YEA : M. Gilbert Bawara, le Ministre de la fonction publique et qui est devenu le Ministre de la communication publique du système Gnassingbé ne fait que rappeler l’article 47 de la nouvelle Constitution de la Dictature parlementaire de Faure Gnassingbé qui stipule que :
« Le chef du parti majoritaire ou le chef du premier parti de la coalition jouissant d’une majorité à l’Assemblée nationale à l’issue des élections législatives et après la proclamation des résultats définitifs par la Cour constitutionnelle devient Président du Conseil ». Concrètement, c’est le parti majoritaire UNIR ou « la coalition de partis majoritaire » qui « transmet par écrit au bureau de l’Assemblée nationale, le nom du Président du Conseil » qui n’est donc plus élu mais « désigné ». Il est donc bien question de remplacer un « vote au suffrage universel direct » du Peuple togolais par une désignation d’un parti politique dictatorial s’appuyant sur une partie de l’armée non républicaine togolaise qui préfère se ranger du côté du pouvoir dictatorial que du côté du Peuple togolais.

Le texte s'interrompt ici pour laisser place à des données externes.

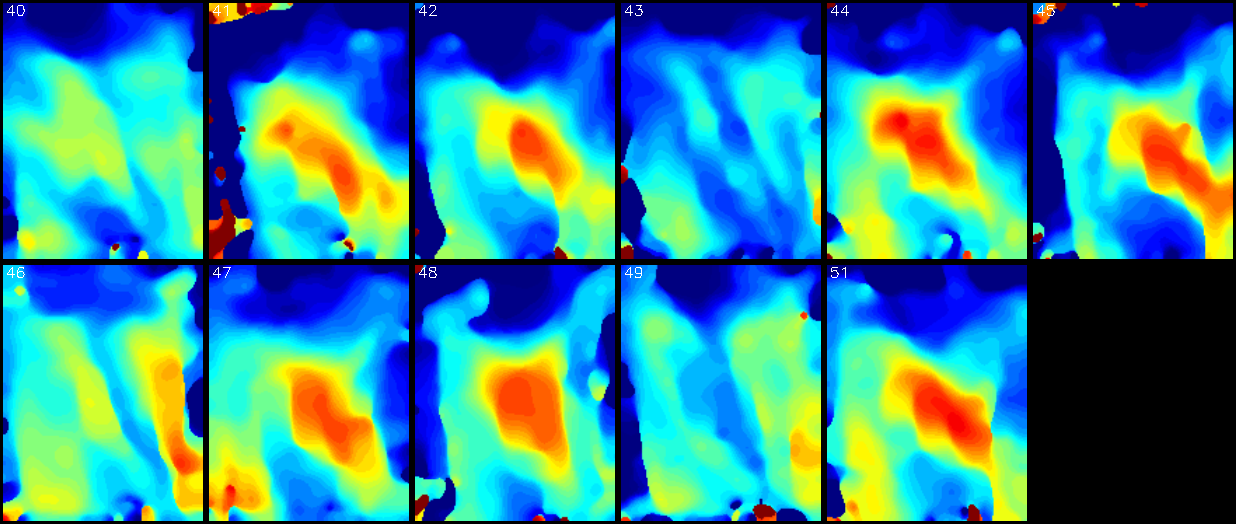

Dès qu’il ne s’agit plus du choix du Peuple togolais, il n’est pas surprenant que celui qui fait office de ministre de la communication publique du système dictatorial-parlementaire vienne faire l’annonce de ce que le système Gnassingbé a prévu et imposé par la violence, la force, les lois liberticides et surtout l’abus de droit et de pouvoir.
Il est vrai que des dispositions transitoires dans la nouvelle Constitution du 6 mai 2024[2] stipulent dans l’article 97 : « Les pouvoirs du Président de la République en fonction au moment de la promulgation de la présente Constitution ne viendront à expiration qu’après l’entrée en fonction du Président du Conseil et l’élection du Président de la République ». Or, il faut une « désignation du Président du Conseil » et une « élection du Président de la République » à « partir de la mise en place des deux (02) chambres du parlement ». Une fois la désignation du Président du Conseil des Ministres qui est le chef du Gouvernement effectuée, et que le bureau de l’Assemblée nationale prend acte de cette désignation et en informe sans délai les députés réunis en séance plénière, alors le Président du Conseil peut entrer en fonction dès sa prestation de serment.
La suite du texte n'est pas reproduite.